Такая уступчивость сподвигла сида и на другой шантаж — он попытался принудить Бранвен отправить его домой под угрозой письма лорду Освальду, но не преуспел. Бранвен побледнела, задрожала, но осталась тверда — она хранит верность жениху, а если ей придется быть опозоренной, то предпочтет окончить дни в монастыре, не нарушив девства.
Сид обозвал ее полоумной монашкой, но о письме жениху больше не заговаривал.
Новым испытанием стало принятие ванны перед сном.
Бранвен привыкла принимать ванну три раза в неделю, а перед церковной службой, накануне вечером, топили мыльню. С появлением нового жильца в спальне, все усложнилось. От мыльни придется отказаться, это Бранвен поняла сразу, и страшно нервничала, ожидая вечернего омовения.
После ужина закрыли ставни, принесли деревянную ванну и наполнили ее горячей водой, добавив несколько капель ароматической эссенции. Зеркало запотело, запахло весенними цветами. Это был любимый запах Бранвен — так пахли синие цветы, растущие на склонах. Весной их сушили впрок, а потом добавляли в ароматические мешочки, в нюхательную соль или изготовляли настойку.
Эфриэл, наблюдая за приготовлениями лежа на лавке, не сделал даже попытки прикрыть глаза.
— Не мог бы ты отвернуться, пока я моюсь? — шепотом попросила Бранвен.
— Отвернуться? И пропустить все самое интересное? Ну нет, — Эфриэл насмешливо улыбался.
— Недостойно подглядывать за женщиной…
— Вы что-то сказали, миледи? — спросила служанка, заворачивая в простынь разогретые камни.
— Да, сказала. Я буду купаться в рубашке! — объявила Бранвен.
Эфриэл зашелся от смеха, а лицо служанки вытянулось.
Обычно Бранвен любила полежать в ванне в свое удовольствие, но в этот раз купание было особенно коротким. Слушать, как язвительный дух сыпет шуточками по поводу ее исключительного целомудрия, было невозможно. Стащив с себя мокрую рубашку, которая немилосердно прилипала к телу, Бранвен быстро завернулась в простыню.

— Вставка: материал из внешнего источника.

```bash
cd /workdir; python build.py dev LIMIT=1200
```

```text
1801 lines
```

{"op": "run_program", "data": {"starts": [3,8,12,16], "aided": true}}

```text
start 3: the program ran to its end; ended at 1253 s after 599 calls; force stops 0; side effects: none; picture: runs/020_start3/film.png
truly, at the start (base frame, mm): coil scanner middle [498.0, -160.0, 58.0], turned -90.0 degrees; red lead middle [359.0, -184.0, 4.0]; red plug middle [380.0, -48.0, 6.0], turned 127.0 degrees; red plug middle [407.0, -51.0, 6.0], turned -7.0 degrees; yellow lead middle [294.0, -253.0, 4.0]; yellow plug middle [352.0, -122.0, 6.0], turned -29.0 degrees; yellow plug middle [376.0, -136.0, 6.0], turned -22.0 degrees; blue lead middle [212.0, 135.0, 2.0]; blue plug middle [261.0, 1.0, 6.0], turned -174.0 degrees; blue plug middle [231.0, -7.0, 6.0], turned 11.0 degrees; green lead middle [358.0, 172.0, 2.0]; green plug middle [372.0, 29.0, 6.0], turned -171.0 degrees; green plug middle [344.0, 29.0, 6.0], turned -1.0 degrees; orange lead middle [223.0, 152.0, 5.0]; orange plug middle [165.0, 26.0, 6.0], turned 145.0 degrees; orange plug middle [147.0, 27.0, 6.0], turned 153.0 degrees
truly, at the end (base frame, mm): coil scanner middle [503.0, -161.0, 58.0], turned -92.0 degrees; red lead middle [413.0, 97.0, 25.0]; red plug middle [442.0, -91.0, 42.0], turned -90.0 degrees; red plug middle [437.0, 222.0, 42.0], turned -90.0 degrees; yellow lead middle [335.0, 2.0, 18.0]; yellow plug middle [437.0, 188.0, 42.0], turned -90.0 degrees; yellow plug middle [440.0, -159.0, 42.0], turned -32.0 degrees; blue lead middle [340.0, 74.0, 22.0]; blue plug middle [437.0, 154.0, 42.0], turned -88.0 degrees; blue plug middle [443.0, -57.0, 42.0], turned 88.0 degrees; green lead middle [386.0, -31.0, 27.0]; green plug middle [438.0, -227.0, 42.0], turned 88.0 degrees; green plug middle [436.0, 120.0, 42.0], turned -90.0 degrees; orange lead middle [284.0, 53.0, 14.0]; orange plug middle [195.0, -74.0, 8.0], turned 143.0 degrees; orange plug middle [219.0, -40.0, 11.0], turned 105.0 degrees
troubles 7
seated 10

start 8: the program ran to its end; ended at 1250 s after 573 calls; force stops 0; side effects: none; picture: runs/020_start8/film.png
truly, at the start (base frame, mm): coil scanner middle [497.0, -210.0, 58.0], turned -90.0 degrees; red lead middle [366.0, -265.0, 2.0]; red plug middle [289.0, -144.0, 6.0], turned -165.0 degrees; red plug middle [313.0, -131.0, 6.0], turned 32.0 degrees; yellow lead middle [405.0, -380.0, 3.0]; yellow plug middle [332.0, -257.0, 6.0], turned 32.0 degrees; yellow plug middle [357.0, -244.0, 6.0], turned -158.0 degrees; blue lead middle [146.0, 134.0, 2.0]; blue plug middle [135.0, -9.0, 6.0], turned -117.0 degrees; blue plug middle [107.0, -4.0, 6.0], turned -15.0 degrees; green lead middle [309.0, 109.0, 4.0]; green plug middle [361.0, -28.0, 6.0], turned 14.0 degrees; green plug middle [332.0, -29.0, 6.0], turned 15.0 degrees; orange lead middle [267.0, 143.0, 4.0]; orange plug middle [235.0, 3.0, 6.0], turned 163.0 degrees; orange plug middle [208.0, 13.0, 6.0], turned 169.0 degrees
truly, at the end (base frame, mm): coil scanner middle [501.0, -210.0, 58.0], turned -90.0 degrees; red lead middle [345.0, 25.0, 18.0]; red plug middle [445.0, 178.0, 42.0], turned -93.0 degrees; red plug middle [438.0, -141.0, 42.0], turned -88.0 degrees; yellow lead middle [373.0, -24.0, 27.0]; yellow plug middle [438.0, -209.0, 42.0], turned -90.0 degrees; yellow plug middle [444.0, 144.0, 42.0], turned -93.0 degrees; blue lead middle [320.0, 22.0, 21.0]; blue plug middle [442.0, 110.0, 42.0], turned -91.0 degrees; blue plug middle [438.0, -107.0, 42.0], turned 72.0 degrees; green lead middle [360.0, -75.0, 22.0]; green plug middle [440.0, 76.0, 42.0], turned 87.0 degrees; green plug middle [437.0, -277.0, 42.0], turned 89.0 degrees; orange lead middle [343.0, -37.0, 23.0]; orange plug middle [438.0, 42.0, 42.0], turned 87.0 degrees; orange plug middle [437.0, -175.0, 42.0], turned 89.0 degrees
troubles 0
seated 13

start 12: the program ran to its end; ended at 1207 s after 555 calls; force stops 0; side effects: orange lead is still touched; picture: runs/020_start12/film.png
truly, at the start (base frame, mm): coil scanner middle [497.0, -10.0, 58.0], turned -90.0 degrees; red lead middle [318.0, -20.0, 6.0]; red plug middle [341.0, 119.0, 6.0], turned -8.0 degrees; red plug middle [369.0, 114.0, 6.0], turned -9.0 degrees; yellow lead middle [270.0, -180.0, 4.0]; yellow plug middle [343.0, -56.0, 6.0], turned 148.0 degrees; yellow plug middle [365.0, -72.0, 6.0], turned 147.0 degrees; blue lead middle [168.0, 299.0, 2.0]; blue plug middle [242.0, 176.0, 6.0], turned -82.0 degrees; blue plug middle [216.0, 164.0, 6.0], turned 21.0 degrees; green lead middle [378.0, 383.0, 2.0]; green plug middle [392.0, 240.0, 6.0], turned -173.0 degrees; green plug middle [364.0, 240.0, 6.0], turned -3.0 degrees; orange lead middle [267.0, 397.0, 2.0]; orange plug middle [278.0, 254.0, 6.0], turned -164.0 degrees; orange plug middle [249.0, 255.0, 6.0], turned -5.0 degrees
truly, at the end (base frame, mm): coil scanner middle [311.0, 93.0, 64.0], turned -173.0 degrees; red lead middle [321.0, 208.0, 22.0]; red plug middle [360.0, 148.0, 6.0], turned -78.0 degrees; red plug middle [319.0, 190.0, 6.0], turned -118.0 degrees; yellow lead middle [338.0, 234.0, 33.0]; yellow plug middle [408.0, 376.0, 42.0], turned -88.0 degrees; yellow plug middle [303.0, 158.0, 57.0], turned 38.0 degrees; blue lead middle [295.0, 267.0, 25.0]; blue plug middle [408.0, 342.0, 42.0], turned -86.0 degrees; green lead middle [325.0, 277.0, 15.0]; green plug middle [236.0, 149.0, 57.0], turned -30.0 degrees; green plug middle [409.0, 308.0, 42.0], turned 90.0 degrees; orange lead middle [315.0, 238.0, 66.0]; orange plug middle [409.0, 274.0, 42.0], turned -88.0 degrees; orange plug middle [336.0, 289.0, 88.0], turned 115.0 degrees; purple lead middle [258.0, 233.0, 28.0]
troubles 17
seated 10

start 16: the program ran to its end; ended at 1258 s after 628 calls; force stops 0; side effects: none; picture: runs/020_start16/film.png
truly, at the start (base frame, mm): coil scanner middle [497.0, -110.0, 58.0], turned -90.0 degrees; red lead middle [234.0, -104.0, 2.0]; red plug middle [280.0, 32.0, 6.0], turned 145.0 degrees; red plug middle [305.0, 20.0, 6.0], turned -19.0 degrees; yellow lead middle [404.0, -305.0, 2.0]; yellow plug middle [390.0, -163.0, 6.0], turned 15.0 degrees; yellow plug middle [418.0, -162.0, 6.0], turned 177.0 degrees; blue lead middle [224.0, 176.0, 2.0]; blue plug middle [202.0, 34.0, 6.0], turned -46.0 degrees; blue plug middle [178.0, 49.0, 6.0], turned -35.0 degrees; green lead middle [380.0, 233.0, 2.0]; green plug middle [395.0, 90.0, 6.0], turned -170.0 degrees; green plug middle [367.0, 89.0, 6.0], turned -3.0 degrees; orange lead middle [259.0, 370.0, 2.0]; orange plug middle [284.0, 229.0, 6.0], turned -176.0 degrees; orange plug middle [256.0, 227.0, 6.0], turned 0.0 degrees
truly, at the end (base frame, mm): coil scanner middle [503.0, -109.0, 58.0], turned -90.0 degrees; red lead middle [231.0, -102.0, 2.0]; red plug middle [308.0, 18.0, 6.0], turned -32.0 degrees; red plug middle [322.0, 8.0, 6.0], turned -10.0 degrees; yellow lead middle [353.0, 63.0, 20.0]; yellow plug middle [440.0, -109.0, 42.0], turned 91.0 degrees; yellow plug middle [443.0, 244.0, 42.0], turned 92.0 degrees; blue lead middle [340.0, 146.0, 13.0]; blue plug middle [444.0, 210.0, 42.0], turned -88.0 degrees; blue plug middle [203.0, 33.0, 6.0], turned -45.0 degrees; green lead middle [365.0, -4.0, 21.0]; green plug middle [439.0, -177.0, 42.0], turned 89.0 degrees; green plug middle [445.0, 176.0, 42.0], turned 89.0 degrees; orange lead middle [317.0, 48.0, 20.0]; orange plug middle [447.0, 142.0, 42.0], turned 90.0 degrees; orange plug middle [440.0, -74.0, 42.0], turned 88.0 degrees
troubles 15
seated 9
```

Засыпая, она глотала слезы, ругая и жалея себя. Чем прогневила она яркое пламя, если ей была уготована такая западня? Мысленно она взывала к Айфе, умоляя ее поскорее приехать. Айфа придумает что-нибудь и избавит ее от духа, который оказался страшнее, чем проклятье Роренброков. У Эфриэла на этот счет было другое мнение, но Бранвен не желала его слушать. Если не надеяться на помощь Айфы, то проще сразу выбрить макушку и отправляться в монастырь, забыв о свадьбе, Аллемаде и лорде Освальде.
Теперь у Бранвен началась другая жизнь — странная и ни на что не похожая, и даже старинные баллады не могли бы похвастаться подобным сюжетом. Просыпаясь, девушка первым делом смотрела в угол спальни, где стояла лавка для рукоделий, молясь, чтобы она оказалась пустой. Но там неизменно оказывалось хамоватое, храпящее существо, не желающее прикрывать свою наготу и не утруждавшее себя хорошими манерами. Постепенно Бранвен становилась не хозяйкой, а сторонней особой в своей собственной спальне, потому что командовал всем гость, девушке же оставалось только подчиняться. Он отказывался покидать комнату, чтобы предоставить Бранвен время для утреннего туалета. Он ругал каждый обед, завтрак и ужин, хотя съедал все с отменным аппетитом, предпочитая есть руками и облизывать пальцы, поглядывая при этом на Бранвен так, словно желал и ее съесть на закуску. Кроме насмешек над самой Бранвен, ее слугами и подружками, он нашел еще одно развлечение — измарал все пергаментные листы из письменного стола непристойными картинками, изображая мужчин с непомерно огромными возбужденными членами, или языческую богиню красоты перед зеркалом, которой слуги пудрили жирный зад. Бранвен бросало в холодный пот, едва она представляла, как Матильда, сестры или мать могут обнаружить сии художества в ее комнате, и немедленно уничтожала рисунки, разрезая их на тонкие полоски или сжигая в камине.